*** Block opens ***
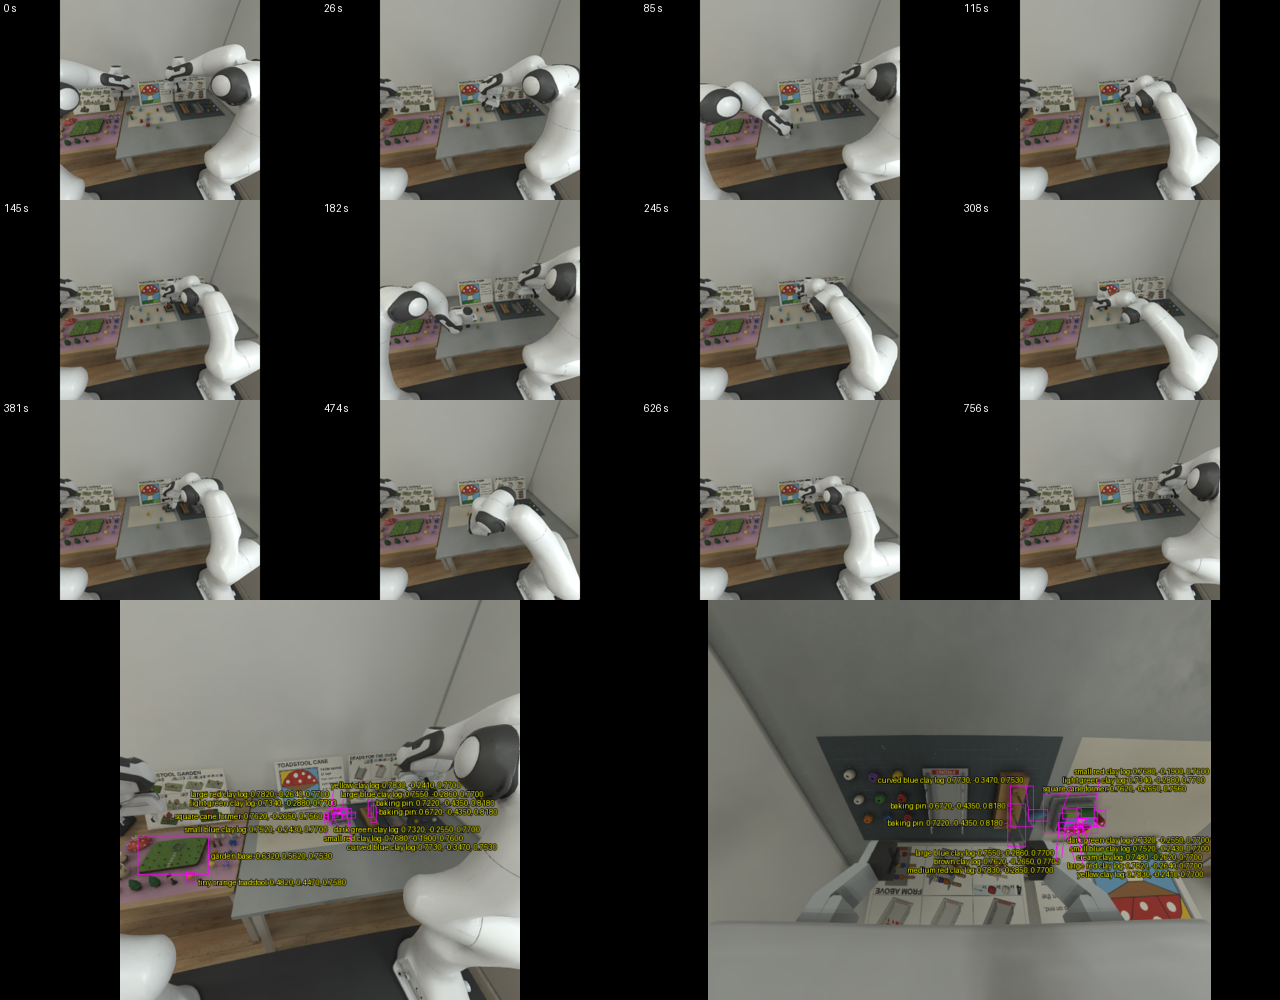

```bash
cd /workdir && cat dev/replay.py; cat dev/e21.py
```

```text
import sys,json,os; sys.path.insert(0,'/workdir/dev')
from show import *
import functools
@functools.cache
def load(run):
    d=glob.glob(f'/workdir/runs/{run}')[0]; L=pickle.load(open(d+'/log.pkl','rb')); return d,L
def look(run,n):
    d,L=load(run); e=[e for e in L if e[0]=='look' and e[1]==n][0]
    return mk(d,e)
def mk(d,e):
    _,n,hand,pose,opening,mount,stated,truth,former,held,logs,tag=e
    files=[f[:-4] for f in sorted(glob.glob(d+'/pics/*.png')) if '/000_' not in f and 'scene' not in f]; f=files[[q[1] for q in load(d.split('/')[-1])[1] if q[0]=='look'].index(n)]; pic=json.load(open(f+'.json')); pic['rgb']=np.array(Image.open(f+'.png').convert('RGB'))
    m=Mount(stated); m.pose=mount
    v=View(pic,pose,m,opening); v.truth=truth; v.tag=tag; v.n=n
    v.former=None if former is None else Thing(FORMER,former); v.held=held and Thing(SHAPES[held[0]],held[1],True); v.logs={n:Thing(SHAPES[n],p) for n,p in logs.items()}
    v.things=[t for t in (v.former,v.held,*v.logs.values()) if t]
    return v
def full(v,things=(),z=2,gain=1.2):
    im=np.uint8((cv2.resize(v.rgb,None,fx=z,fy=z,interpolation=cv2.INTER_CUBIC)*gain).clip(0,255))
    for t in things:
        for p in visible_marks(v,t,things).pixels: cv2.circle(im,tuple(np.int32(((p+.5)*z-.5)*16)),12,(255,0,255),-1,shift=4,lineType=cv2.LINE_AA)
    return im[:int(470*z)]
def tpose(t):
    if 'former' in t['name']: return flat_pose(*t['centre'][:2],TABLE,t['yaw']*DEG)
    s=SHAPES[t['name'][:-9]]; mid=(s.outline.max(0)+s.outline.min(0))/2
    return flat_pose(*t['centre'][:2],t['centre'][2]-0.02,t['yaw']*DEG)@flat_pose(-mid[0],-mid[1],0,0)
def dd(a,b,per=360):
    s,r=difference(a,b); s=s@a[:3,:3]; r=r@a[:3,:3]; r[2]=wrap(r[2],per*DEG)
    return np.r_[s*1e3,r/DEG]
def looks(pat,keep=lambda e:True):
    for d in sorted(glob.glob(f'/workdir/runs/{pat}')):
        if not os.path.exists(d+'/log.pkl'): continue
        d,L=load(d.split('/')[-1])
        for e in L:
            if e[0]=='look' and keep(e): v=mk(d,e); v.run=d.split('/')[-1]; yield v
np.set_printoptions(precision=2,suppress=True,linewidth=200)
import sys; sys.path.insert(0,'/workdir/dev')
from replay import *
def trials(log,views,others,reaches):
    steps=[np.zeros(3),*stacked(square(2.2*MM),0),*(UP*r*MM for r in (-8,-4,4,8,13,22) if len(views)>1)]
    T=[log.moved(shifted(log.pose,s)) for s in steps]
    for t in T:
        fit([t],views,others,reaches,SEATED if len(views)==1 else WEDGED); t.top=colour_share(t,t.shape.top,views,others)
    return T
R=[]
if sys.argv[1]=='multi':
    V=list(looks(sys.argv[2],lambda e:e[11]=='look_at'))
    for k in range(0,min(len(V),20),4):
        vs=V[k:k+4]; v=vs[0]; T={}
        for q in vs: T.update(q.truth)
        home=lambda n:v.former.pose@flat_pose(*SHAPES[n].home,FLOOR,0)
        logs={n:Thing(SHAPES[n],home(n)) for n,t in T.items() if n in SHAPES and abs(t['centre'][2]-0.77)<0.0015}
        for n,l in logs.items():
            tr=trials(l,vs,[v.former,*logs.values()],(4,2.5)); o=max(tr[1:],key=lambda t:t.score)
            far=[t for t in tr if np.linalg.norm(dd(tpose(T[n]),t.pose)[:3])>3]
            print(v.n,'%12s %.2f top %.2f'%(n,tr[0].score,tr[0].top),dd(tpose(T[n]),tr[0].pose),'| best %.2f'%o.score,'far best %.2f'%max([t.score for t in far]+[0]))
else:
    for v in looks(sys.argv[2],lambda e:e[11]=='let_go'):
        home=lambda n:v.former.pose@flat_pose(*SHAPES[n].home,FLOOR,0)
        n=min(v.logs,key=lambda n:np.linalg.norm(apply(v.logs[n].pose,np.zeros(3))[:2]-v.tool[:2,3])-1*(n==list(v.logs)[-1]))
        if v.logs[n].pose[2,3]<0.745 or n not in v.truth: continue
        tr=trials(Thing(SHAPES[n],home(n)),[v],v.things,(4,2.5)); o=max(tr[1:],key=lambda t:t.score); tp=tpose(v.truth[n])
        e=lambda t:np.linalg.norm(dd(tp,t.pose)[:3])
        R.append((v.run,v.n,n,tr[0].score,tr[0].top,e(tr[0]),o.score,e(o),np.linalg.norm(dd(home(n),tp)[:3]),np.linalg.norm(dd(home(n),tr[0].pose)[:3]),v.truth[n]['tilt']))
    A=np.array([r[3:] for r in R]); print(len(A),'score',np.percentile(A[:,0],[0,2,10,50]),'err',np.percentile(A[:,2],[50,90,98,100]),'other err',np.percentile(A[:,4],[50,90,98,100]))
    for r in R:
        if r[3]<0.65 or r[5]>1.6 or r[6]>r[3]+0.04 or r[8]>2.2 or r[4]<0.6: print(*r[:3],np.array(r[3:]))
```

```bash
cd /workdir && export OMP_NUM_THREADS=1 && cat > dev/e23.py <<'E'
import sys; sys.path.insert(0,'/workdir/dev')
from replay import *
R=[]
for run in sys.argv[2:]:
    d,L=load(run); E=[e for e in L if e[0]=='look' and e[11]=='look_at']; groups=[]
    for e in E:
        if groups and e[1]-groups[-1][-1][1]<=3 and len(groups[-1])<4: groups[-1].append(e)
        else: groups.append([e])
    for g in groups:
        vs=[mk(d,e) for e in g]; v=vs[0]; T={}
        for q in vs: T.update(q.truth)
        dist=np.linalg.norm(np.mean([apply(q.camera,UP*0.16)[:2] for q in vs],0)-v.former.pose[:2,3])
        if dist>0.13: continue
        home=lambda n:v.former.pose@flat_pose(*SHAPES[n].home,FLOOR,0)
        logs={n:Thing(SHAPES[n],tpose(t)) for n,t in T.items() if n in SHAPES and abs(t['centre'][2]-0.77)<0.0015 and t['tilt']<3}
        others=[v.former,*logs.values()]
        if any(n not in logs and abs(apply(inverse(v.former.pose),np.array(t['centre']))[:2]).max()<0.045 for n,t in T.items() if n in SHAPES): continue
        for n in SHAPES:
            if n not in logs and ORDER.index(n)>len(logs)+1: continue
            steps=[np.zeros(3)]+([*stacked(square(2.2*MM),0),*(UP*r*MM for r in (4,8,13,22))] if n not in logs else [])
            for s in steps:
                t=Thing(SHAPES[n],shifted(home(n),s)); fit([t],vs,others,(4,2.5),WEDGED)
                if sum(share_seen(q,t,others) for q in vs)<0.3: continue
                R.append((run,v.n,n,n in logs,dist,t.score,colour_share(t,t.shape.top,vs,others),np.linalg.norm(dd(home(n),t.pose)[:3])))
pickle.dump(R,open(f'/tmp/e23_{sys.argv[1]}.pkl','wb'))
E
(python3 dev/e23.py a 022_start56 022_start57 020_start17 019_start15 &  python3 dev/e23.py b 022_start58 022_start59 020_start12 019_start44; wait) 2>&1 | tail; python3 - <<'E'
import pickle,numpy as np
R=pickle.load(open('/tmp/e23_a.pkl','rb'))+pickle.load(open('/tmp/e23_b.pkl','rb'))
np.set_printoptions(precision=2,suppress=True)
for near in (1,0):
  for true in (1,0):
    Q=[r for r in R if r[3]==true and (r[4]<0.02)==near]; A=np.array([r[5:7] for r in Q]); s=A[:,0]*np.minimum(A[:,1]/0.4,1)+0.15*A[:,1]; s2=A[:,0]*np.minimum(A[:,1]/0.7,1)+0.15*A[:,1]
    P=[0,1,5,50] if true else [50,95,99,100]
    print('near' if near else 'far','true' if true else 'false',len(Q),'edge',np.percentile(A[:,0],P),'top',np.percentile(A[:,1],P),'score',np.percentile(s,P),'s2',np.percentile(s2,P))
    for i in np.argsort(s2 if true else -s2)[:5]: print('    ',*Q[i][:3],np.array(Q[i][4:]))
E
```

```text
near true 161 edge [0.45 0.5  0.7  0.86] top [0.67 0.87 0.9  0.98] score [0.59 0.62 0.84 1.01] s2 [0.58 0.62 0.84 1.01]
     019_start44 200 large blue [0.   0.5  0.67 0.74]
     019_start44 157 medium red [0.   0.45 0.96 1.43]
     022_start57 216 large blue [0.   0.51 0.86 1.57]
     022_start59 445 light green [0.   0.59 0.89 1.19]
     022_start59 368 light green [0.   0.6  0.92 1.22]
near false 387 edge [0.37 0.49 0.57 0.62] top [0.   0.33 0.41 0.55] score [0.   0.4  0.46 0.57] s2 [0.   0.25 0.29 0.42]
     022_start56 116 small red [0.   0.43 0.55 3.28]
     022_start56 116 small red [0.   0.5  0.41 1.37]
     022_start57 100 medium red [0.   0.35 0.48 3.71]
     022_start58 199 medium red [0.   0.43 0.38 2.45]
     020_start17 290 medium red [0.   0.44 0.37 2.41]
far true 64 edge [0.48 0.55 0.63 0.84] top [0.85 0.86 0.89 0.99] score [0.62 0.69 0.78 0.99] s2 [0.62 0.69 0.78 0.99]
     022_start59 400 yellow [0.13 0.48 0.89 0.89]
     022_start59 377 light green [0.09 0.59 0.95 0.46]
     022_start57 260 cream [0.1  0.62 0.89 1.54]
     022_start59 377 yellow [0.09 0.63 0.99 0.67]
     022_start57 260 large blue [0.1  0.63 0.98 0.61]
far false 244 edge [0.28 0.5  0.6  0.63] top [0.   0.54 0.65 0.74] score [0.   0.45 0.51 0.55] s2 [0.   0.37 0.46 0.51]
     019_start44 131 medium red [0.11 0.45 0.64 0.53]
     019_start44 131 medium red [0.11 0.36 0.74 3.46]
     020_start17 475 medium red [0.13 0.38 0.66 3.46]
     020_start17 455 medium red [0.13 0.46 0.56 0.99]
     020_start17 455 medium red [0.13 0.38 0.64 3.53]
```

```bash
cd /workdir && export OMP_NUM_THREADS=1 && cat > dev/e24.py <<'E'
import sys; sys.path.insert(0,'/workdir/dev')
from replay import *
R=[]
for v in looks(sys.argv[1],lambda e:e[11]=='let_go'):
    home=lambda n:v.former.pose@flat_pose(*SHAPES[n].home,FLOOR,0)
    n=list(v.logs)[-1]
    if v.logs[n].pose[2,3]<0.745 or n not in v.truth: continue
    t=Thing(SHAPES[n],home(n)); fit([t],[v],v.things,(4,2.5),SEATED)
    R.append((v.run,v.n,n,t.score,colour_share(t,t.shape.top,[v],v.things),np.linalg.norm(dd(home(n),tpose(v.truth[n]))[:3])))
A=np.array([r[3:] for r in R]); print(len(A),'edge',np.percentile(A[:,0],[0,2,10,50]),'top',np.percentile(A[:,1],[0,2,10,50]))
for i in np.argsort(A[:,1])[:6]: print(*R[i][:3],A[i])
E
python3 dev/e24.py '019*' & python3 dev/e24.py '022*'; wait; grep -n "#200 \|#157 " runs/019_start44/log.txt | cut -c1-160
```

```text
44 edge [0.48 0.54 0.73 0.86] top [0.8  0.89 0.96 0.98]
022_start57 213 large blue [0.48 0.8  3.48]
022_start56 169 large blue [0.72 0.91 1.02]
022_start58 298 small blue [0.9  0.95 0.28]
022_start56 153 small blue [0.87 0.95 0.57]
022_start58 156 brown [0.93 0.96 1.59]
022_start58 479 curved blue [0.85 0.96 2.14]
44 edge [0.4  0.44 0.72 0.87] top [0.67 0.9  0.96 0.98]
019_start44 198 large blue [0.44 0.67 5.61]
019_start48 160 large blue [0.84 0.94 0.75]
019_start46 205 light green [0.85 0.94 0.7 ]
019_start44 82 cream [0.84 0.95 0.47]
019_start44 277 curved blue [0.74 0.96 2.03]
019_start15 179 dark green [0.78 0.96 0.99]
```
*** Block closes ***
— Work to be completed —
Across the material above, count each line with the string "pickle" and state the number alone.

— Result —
4